Eine Ausstellung für den Kini

Bis zum Jahrestag des Todes sind es noch drei Jahre hin. Aber schon jetzt wird das 125. Todesjahr von Ludwig II. im Jahr 2011 gründlich vorbereitet  mit einer Landesausstellung auf Schloss Herrenchiemsee.

Bei der wichtigsten Frage scheint unter den Ausstellungsmachern noch keine Einigkeit zu herrschen. Auf die Frage, wie denn der Tod Ludwig II. dargestellt werden wird, druckst Richard Loibl jedenfalls seltsam herum. "Es gibt ja verschiedene Thesen, die werden wir uns anschauen", sagt der Direktor des Hauses der bayerischen Geschichte. Und dass sich die Wissenschaftler erst selbst ein Urteil bilden müssten. Aber vielleicht, sagt Loibl vorsichtig, werde das "nicht einhellig" ausfallen.

Nun denn: Egal, ob nun Ludwig am 13. Juni 1886 durch Mord, Selbstmord oder sonstwie dahin gemeuchelt wurde, Guglmänner, Monarchisten und natürlich die historisch Normalgesinnten aller Welten werden dem Jahr 2011 entgegen fiebern: Zum 125. Jahrestag des Todes unternimmt die Bayerische Schlösserverwaltung zusammen mit dem Haus der bayerischen Geschichte den Versuch, dem Phänomen des "mad lou" (wie ihn die Amerikaner nennen) auf den Grund zu gehen. Ludwig II. sei schließlich "die weltweit bekannteste Persönlichkeit aus Bayern, sogar vor Franz Josef Strauß", wie Kunstminister Thomas Goppel sagt.

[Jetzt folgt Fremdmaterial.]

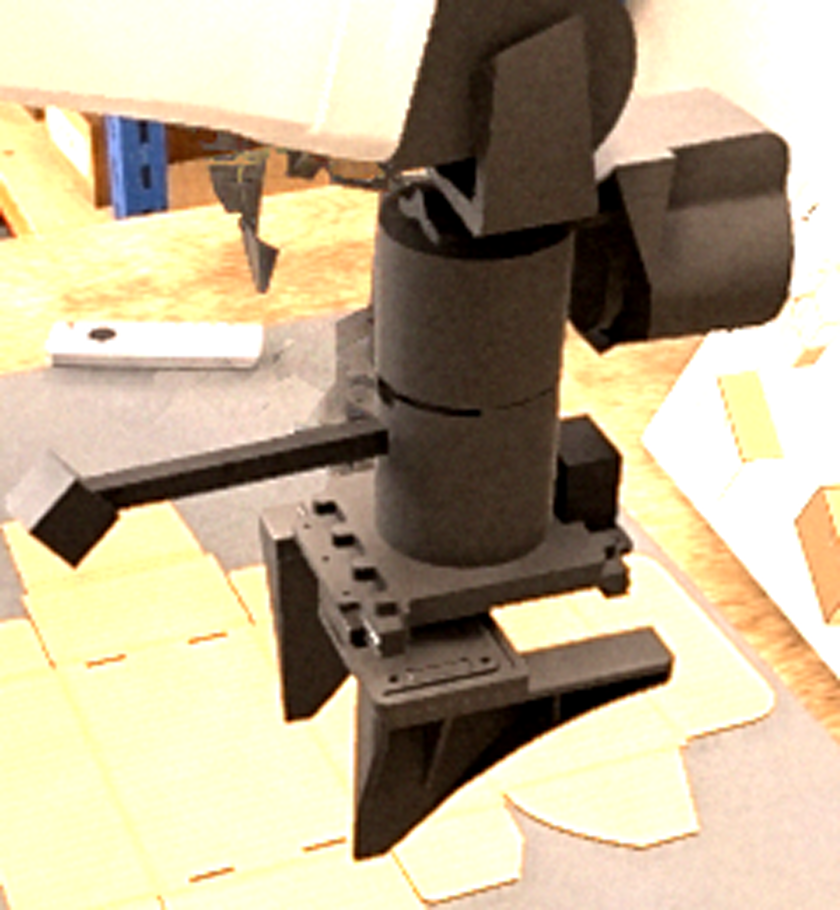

"Götterdämmerung. König Ludwig II. und seine Zeit" ist der Titel der Ausstellung, die in dem unvollendet gebliebenen nördlichen Flügel von Schloss Herrenchiemsee sozusagen uraufgeführt werden soll. Historiker Loibl verspricht eine Ausstellung, "die hinter die Klischees" schaut. Dazu beitragen werden auch 3 D-Projektionen von Gerhard Hirzinger der Professor für Robotik hat in der Vergangenheit schon einige nicht verwirklichte Bauten per Computersimulation sozusagen zum Leben erweckt, etwa einen chinesischen Sommerpalast oder Schloss Falkenstein im Allgäu, wo real außer einer Straße und einer Wasserleitung nichts zustande kam. Solche Simulationen, die Hirzinger auf einer DVD schon einmal zusammenstellte, sollen 2011 einem breiten Publikum präsentiert werden.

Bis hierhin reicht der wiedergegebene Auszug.